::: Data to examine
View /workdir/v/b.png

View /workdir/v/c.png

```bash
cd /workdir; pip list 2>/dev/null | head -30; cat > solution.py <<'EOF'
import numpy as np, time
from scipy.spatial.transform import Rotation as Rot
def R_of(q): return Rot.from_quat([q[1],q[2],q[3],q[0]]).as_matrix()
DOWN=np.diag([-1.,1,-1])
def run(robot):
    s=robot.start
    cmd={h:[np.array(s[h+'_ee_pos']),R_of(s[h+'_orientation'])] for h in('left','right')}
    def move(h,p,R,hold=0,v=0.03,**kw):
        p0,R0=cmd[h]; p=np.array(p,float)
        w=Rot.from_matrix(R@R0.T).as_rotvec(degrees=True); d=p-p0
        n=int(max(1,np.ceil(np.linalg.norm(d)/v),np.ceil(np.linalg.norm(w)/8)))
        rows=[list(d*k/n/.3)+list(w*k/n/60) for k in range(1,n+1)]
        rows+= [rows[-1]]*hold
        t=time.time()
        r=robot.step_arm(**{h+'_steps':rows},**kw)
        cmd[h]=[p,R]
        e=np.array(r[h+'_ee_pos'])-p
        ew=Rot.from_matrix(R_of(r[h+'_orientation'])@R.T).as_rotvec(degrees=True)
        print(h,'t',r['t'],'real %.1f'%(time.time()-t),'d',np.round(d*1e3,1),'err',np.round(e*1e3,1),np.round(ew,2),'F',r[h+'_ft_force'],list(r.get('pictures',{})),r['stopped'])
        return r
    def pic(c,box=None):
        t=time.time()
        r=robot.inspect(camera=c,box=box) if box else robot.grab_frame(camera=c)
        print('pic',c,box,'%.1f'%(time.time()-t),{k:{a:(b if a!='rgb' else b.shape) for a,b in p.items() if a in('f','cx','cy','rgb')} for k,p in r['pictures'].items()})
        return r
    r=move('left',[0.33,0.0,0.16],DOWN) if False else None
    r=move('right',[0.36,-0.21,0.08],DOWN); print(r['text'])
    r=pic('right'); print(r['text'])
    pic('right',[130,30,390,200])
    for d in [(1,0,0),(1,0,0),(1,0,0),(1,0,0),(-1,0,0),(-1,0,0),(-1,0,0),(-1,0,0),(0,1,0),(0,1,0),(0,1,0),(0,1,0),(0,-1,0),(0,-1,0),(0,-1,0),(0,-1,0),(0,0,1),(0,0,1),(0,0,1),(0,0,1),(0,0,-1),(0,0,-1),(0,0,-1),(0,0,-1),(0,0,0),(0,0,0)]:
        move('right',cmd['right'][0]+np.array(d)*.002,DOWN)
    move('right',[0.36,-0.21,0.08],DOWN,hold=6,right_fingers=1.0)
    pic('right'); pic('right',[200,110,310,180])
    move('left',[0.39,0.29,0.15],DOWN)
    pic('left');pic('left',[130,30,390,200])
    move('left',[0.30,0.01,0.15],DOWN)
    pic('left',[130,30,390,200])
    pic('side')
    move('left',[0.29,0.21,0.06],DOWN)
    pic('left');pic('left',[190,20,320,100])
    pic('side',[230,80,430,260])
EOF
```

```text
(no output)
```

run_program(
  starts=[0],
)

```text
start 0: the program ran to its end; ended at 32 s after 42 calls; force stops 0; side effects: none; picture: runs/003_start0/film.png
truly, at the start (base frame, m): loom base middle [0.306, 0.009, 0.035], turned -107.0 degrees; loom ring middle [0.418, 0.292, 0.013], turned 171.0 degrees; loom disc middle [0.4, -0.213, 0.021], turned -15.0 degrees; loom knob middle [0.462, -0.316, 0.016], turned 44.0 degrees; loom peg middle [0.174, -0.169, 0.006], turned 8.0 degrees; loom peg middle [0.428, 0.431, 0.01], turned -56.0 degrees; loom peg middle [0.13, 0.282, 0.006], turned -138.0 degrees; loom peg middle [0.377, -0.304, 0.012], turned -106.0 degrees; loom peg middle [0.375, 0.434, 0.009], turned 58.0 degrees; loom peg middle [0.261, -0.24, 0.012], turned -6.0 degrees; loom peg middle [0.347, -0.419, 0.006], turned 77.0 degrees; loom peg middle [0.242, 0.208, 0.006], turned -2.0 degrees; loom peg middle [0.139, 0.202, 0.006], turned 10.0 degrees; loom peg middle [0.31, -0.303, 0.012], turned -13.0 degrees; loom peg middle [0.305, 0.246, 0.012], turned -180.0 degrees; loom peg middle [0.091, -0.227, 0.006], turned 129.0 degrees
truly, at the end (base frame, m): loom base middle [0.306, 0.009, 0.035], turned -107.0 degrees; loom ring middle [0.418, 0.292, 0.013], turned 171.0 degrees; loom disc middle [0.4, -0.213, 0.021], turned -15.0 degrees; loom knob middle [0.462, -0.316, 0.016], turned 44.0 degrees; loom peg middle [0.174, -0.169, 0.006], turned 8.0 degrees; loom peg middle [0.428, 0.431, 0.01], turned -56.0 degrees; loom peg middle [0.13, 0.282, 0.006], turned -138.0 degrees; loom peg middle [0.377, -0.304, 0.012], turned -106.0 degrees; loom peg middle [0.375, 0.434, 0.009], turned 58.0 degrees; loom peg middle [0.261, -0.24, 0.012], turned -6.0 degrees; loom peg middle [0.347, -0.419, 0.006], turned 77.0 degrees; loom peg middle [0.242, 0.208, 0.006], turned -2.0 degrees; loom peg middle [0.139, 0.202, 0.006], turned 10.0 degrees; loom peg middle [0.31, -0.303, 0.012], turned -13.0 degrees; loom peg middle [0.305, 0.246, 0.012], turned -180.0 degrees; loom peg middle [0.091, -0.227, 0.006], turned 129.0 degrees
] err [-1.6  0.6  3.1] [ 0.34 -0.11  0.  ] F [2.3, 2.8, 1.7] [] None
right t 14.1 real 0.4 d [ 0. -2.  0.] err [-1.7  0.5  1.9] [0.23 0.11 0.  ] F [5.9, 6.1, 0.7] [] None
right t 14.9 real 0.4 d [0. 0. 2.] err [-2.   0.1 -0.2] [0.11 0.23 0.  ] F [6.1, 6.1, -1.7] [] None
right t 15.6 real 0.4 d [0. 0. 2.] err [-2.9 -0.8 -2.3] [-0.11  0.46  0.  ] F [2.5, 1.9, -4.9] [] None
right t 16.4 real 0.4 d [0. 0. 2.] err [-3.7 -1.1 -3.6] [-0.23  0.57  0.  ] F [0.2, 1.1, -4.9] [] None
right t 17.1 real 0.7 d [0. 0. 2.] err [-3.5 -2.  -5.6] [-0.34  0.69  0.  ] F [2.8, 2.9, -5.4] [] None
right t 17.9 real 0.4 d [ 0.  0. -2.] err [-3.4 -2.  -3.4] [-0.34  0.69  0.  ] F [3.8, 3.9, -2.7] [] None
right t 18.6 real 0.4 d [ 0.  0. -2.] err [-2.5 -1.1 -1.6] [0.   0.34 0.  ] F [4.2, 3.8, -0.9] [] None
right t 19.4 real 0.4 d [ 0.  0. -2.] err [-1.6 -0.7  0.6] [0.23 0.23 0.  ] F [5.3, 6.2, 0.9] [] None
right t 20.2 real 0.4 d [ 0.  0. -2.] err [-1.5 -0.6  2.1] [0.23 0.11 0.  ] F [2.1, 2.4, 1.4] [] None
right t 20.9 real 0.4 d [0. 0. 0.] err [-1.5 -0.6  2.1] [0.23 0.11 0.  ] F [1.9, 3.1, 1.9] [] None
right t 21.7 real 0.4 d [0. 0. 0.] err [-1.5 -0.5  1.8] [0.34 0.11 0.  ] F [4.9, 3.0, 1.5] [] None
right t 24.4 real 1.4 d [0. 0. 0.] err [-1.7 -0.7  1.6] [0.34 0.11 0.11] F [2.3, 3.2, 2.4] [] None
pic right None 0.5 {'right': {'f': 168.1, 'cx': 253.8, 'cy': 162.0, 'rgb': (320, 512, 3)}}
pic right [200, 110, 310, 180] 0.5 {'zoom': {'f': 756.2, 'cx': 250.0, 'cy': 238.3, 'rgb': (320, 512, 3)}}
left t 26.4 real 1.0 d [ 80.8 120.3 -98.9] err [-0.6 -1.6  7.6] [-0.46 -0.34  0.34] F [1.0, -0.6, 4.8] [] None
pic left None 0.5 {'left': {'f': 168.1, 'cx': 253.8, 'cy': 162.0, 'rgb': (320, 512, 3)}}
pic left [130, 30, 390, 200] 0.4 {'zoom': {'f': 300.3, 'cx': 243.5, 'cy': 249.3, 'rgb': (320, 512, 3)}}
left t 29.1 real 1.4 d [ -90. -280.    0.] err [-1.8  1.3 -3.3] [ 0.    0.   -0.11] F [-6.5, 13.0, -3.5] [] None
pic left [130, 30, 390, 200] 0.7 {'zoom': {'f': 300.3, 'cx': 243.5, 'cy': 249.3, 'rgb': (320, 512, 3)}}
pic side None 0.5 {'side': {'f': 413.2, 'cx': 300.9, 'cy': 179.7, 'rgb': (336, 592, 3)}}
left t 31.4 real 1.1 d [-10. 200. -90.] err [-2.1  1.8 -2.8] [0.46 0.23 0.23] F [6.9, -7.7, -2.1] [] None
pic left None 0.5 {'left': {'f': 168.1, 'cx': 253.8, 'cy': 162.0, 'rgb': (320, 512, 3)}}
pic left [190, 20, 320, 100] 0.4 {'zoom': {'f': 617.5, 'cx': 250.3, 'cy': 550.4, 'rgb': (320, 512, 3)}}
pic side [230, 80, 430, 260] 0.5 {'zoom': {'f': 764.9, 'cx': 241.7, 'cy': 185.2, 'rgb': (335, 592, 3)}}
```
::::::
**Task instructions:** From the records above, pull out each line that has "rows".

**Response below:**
        rows=[list(d*k/n/.3)+list(w*k/n/60) for k in range(1,n+1)]
        rows+= [rows[-1]]*hold
        r=robot.step_arm(**{h+'_steps':rows},**kw)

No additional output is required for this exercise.